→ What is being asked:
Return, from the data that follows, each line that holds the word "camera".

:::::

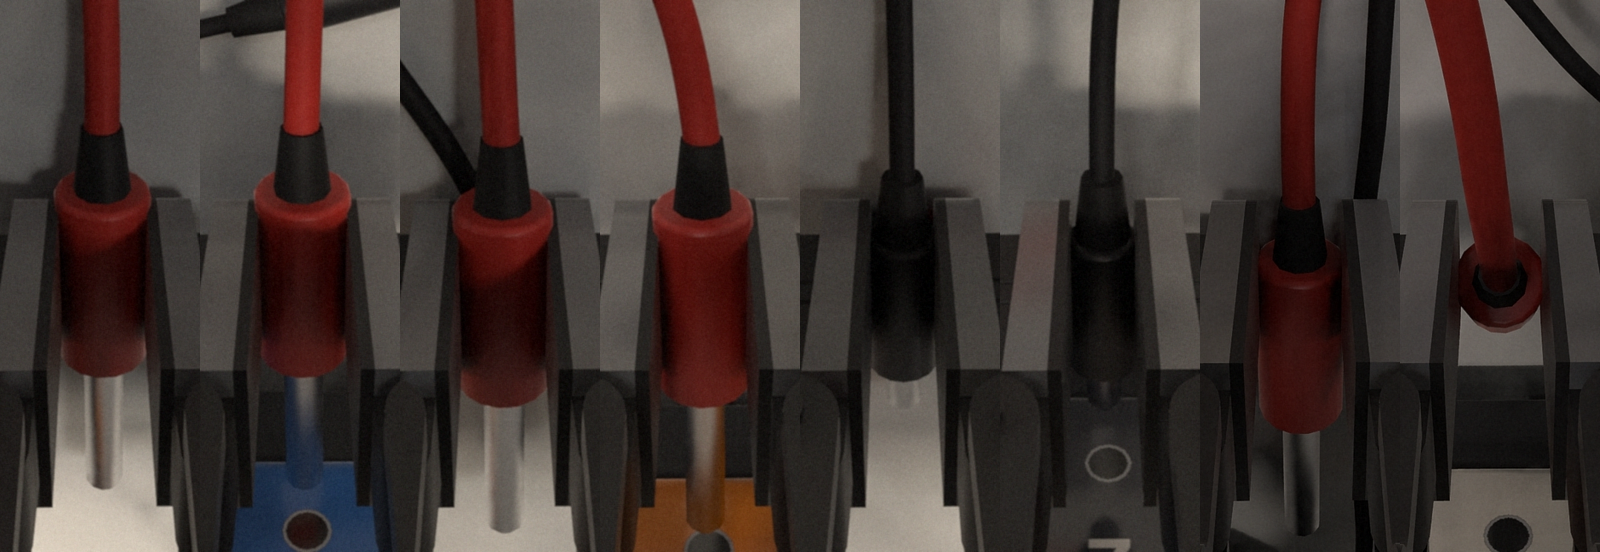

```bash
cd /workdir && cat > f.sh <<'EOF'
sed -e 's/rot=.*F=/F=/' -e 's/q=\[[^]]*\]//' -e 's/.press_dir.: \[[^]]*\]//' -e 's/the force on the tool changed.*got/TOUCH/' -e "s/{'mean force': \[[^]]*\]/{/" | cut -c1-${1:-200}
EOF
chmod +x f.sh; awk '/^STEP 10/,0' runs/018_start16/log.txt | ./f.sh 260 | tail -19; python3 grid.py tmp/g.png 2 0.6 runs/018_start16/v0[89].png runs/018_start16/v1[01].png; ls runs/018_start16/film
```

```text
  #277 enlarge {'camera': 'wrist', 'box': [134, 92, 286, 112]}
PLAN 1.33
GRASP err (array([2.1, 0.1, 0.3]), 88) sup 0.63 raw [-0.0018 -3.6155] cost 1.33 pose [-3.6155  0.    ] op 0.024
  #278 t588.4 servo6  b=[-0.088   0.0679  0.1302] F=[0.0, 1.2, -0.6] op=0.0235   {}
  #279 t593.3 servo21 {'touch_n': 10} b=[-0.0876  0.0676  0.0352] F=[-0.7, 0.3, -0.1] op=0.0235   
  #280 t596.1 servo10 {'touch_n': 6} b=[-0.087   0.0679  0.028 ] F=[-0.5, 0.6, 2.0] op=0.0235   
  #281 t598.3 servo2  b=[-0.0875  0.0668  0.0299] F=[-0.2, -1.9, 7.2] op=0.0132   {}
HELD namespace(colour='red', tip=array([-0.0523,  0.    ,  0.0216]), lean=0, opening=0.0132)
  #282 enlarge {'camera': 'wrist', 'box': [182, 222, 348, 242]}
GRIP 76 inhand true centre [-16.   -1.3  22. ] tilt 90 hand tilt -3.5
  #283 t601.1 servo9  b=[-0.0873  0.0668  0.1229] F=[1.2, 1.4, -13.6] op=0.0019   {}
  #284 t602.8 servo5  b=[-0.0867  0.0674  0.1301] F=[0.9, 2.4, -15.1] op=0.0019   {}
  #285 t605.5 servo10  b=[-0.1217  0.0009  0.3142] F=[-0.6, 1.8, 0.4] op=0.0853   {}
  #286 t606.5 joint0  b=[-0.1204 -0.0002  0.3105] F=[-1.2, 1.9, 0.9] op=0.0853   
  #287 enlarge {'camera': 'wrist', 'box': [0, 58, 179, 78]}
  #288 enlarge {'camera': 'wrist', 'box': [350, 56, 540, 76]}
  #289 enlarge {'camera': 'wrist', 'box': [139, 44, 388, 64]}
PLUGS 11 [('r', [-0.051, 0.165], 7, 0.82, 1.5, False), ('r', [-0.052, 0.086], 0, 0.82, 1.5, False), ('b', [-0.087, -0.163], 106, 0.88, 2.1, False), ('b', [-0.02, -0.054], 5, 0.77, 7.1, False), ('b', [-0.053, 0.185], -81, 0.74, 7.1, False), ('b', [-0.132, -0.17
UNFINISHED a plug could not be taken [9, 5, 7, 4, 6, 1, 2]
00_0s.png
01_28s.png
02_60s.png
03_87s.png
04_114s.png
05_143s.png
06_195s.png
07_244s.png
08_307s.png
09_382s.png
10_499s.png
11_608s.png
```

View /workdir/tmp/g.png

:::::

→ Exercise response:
  #277 enlarge {'camera': 'wrist', 'box': [134, 92, 286, 112]}
  #282 enlarge {'camera': 'wrist', 'box': [182, 222, 348, 242]}
  #287 enlarge {'camera': 'wrist', 'box': [0, 58, 179, 78]}
  #288 enlarge {'camera': 'wrist', 'box': [350, 56, 540, 76]}
  #289 enlarge {'camera': 'wrist', 'box': [139, 44, 388, 64]}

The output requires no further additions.